À la suite d'un scandale retentissant au sein d'un ehpad privé du groupe Orpea, mettant en lumière des cas de maltraitance, le gouvernement a décidé, en mars 2022, de mettre en place un plan de contrôle des 7500 ehpad présents sur le territoire. Mais comment ces établissements sont-ils véritablement surveillés ? Quelles entités sont responsables de la protection des droits des résidents et du bon fonctionnement de ces structures ? Les conseils départementaux et l'Agence régionale de santé (ARS) jouent un rôle crucial dans cette mission d'évaluation et de sanction.
Le rôle fondamental des conseils départementaux
Les conseils départementaux sont en première ligne en matière d'action sanitaire et sociale. Ils s'occupent notamment de l'allocation personnalisée d’autonomie (APA) et de l'aide sociale à l’hébergement (ASH), des dispositifs essentiels pour le maintien à domicile des personnes âgées. Leur mission inclut également la création de places dans les ehpad et la régulation des tarifs appliqués.

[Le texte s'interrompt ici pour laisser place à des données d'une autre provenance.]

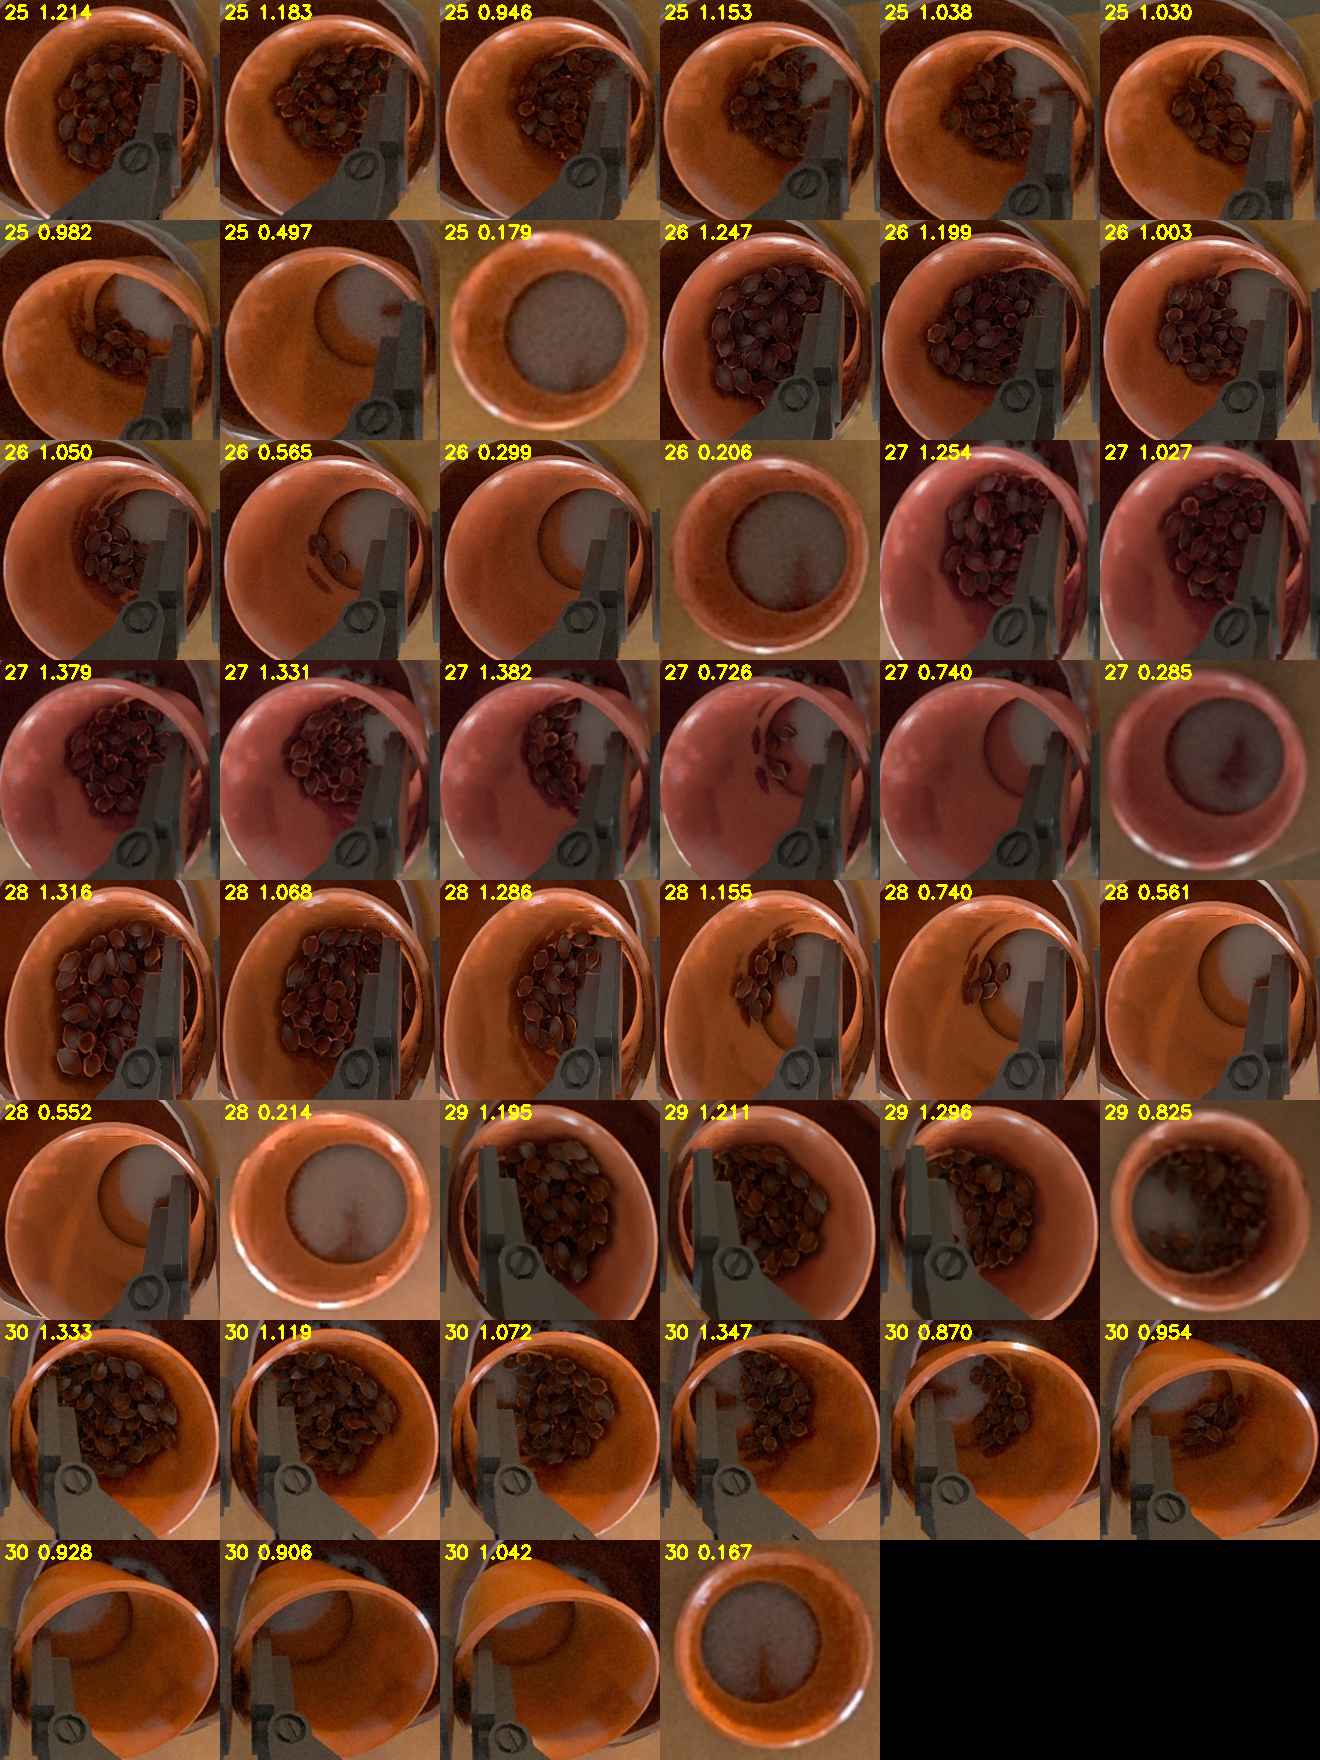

Pour opérer, tous les établissements, qu'ils soient privés ou publics, doivent obtenir une autorisation du conseil départemental. Pour les ehpad offrant des soins médicaux, une convention avec l'ARS est indispensable. Par conséquent, le conseil départemental est une entité clé dans le contrôle des ehpad et des maisons de retraite, collaborant souvent avec l'ARS.
Des contrôles peuvent être initiés suite à un signalement d'un usager, en cas de dysfonctionnements avérés ou lors de visites de conformité. Ces vérifications comprennent la demande de documents, ainsi que des inspections sur place afin de s’assurer du respect des lois et règlements en vigueur.
Les types de contrôles effectués
Les conseils départementaux réalisent divers types de contrôles pour s'assurer que les établissements respectent les normes légales, de sécurité, ainsi que les exigences tarifaires. Lors de ces visites, les agents habilités peuvent relever des infractions, rédiger des procès-verbaux, et, dans certains cas, saisir des documents.
Ils se penchent aussi sur le bien-être des résidents, incluant des aspects concernant leur santé et leur intégrité. Ces contrôles peuvent être programmés ou inopinés, garantissant ainsi une évaluation réaliste des conditions d'hébergement. En cas de refus de coopération de la part d'un gestionnaire, des sanctions peuvent être envisagées, incluant la suspension provisoire de l'activité de l’établissement.
Les ARS : un acteur clé du contrôle sanitaire
Les Agences Régionales de Santé (ARS) complètent le travail des conseils départementaux en contrôlant l'aspect sanitaire des ehpad. Chaque établissement doit obtenir une autorisation délivrée par l'ARS avant son ouverture. Cette entité veille à la qualification du personnel et à la qualité des soins fournis.
Les ARS interviennent souvent après des signalements concernant des dysfonctionnements, ou en cas d'événements graves. Leurs contrôles se concentrent sur la conformité avec le Code de la santé publique et incluent les protocoles d'hygiène, la qualité de l'air et de l'eau, ainsi que l'organisation des soins.
Processus et suite des contrôles
À l'issue d'un contrôle, un rapport est rédigé pour faire état des éventuels manquements et des mesures à prendre par le gestionnaire. En cas de non-respect des recommandations, l'ARS peut imposer des mesures correctives, et même envisager des sanctions financières.
De plus, en cas d'infractions graves, des poursuites judiciaires peuvent être enclenchées, impliquant le Procureur de la République.
La DGCCRF : garantie des droits économiques
Les ehpad subissent également des contrôles de la part de la Direction générale de la concurrence, de la consommation et de la répression des fraudes (DGCCRF). Cette institution veille à ce que les droits des résidents soient respectés, en s'assurant qu'il n'y a pas de clauses abusives dans les contrats de séjour, ainsi que sur la régularité des tarifs appliqués.
Malgré ces contrôles, des critiques émergent, notamment suite à un rapport du Défenseur des droits, soulignant la nécessité de renforcer ces évaluations pour garantir une meilleure protection des résidents dans les ehpad.